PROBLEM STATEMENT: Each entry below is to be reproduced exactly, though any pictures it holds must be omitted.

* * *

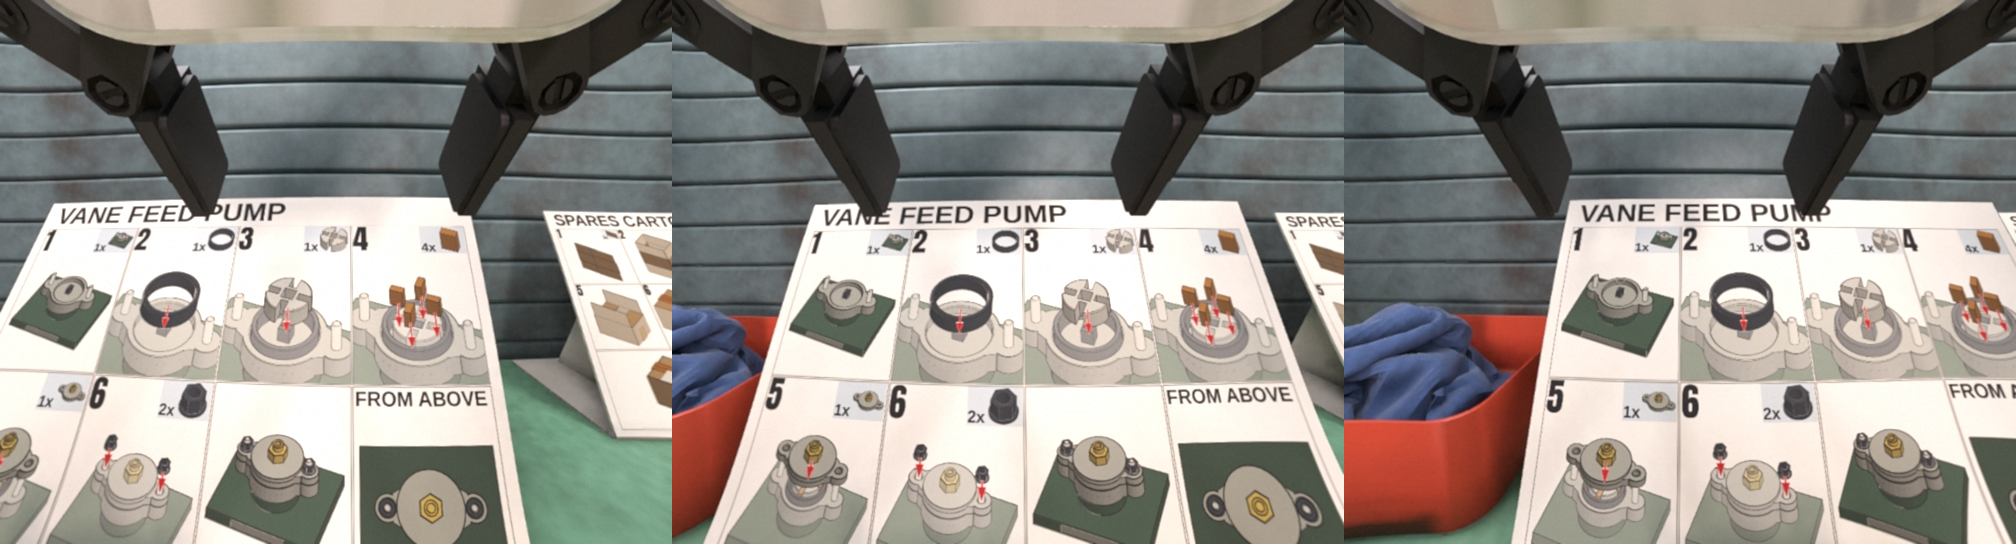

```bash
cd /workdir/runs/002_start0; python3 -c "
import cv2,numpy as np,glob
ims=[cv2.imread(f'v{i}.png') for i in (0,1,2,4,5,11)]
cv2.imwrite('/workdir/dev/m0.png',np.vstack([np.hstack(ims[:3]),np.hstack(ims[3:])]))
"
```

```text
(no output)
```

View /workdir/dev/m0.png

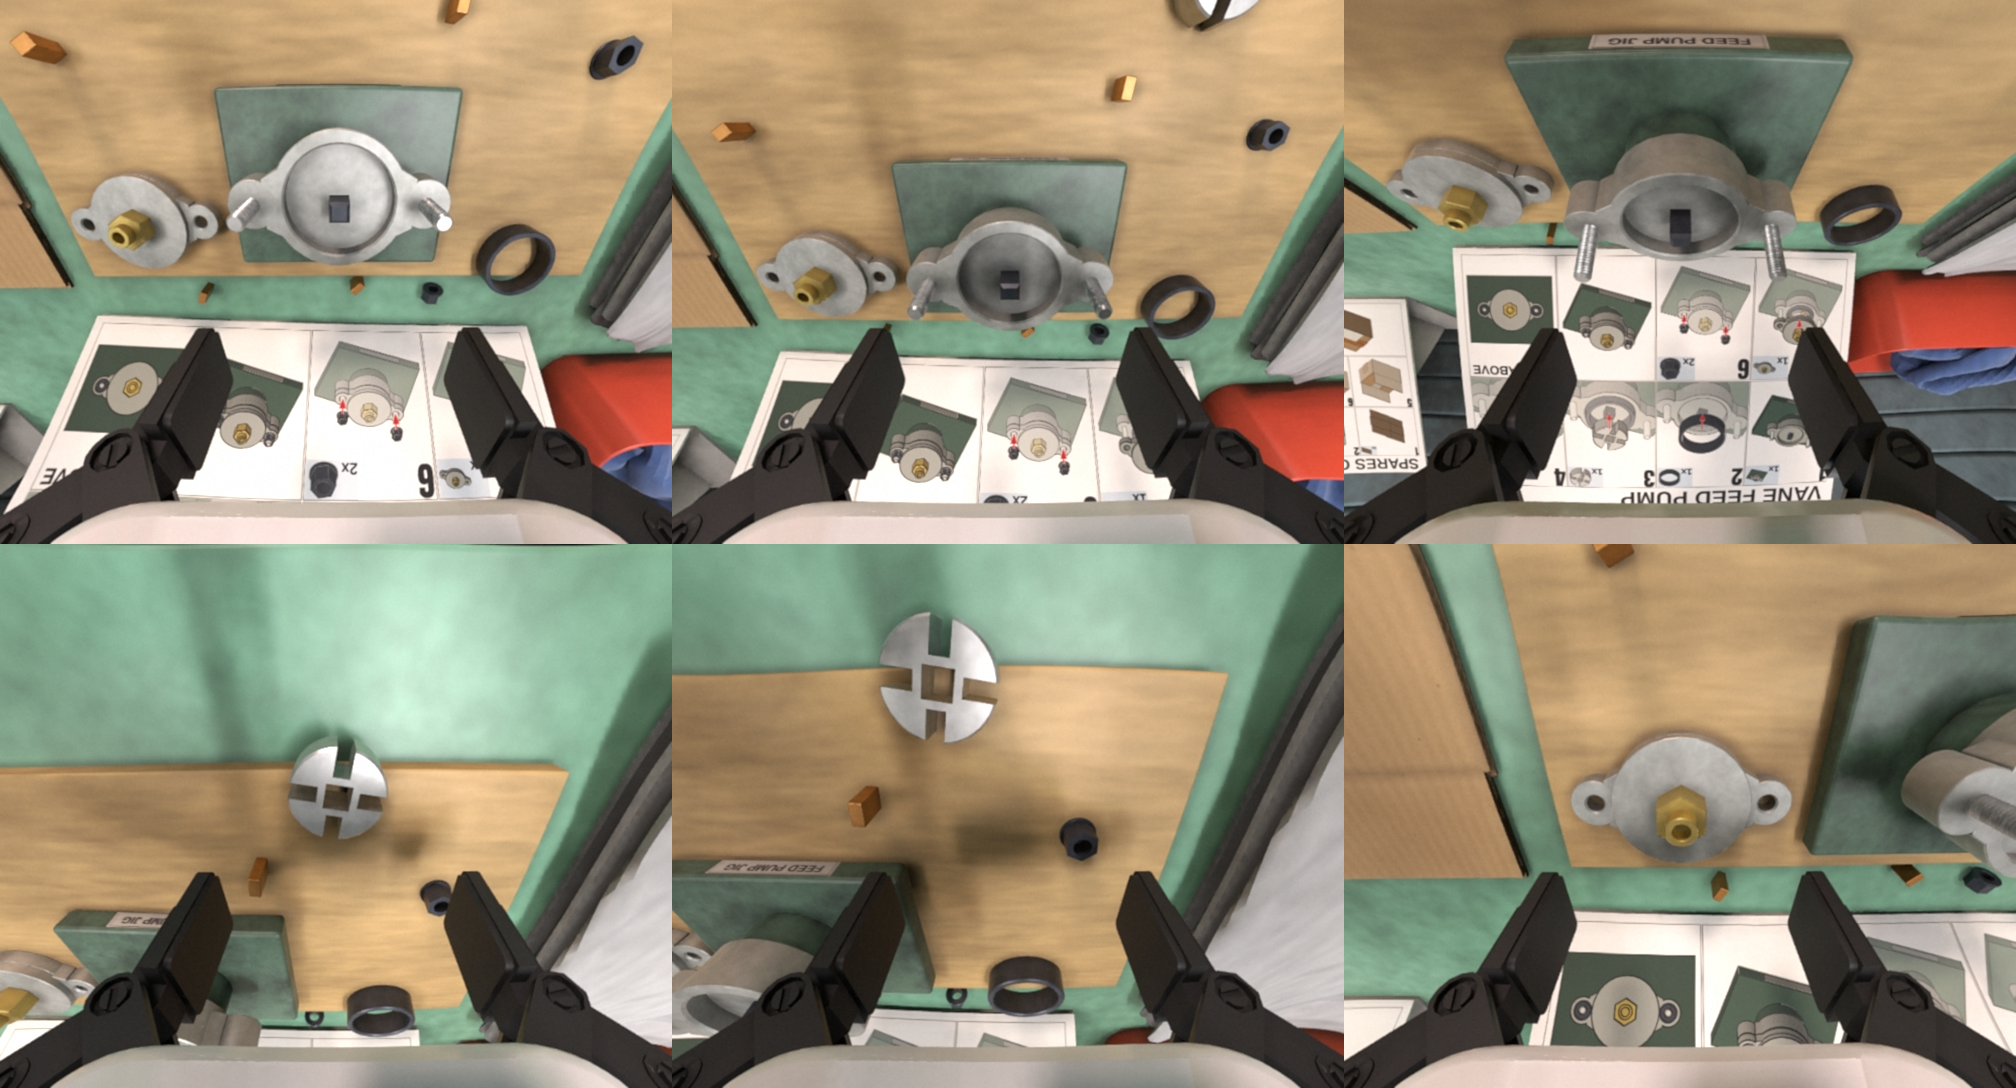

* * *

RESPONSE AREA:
```bash
cd /workdir/runs/002_start0; python3 -c "
import cv2,numpy as np,glob
ims=[cv2.imread(f'v{i}.png') for i in (0,1,2,4,5,11)]
cv2.imwrite('/workdir/dev/m0.png',np.vstack([np.hstack(ims[:3]),np.hstack(ims[3:])]))
"
```

```text
(no output)
```

View /workdir/dev/m0.png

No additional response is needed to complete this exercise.